Leek and Potato Salad

Happy 4th of July! This recipe cuts out the mayannaise and adds in farm fresh leeks and fresh chives. My husband, who is a touch credit, said “This is my new favorite potato salad!”

Leek and Potato Salad

Recipe by The Cooking LawyerCourse: Side DishCuisine: AmericanDifficulty: Easy
Servings

4

servings
Prep time

10

minutes
Cooking time

20

minutes

Ingredients

  • 1.5 pounds potatoes

  • 1 large leek

  • 3 chives

  • 2 TBS olive oil

  • 2 TBS dijon mustard

  • 1 TBS honey

  • 1 TBS red wine vinegar

  • Salt and Pepper

  • Non-stick cooking spray

Directions

  • Place potatoes into pot of water over medium-high heat. Bring to a boil. Once boiling, boil potatoes for 15 minutes.
  • While potatoes are cooking, slice your leeks into rounds, and then cut in half. Rinse well in water to make you remove any sand/dirt. Let drain.
  • Add leeks to a pan with a lid with some non-stick cooking spray. Over medium-low heat, let the leeks sweat down, giving them an occasional toss.
  • Then in the serving bowl, add the olive oil, honey, mustard, and red wine vinegar.

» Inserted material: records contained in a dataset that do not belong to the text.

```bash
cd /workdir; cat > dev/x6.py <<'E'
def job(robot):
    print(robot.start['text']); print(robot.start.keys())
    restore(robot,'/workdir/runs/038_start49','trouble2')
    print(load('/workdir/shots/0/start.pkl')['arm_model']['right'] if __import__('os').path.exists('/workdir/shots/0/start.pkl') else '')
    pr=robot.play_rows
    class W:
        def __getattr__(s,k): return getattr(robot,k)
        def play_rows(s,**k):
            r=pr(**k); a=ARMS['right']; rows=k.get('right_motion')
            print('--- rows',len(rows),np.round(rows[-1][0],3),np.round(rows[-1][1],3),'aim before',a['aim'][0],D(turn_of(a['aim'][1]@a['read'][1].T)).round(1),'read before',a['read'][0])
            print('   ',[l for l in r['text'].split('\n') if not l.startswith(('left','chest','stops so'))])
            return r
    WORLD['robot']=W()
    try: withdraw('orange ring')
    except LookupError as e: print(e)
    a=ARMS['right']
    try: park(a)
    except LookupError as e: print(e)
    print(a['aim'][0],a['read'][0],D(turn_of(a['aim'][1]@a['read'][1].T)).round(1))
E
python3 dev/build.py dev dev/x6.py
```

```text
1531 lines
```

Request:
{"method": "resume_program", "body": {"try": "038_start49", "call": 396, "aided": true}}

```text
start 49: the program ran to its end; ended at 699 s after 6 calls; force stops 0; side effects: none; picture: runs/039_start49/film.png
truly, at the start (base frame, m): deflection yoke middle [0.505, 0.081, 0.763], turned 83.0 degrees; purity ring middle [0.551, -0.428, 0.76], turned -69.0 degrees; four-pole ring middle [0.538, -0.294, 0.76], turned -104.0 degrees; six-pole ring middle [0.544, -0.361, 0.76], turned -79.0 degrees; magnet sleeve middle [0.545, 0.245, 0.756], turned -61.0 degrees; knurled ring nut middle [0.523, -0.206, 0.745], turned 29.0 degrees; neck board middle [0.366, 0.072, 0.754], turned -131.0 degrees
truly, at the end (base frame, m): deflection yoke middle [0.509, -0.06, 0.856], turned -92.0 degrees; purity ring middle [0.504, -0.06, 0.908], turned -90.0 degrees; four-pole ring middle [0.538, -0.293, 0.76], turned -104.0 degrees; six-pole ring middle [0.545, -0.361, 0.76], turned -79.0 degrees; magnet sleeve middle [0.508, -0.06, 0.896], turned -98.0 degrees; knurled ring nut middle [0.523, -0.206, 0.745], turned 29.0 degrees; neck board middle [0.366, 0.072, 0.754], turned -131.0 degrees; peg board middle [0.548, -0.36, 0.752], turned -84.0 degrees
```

Whisk the ingredients.
  • By this point, your potatoes should be done cooking. Cut them into bite-sized pieces and toss immediately into the dressing. Add salt and pepper.
  • Then add the leeks into the bowl.
  • Using kitchen scissors, cut the chives into bite-sized pieces and toss into the bowl.
  • Mix well. Serve immediately.

Notes

  • Pro tip – immediately after measuring out the olive oil, measure out your honey. The honey will remove from the spoon due to the layer of oil left in the measuring spoon.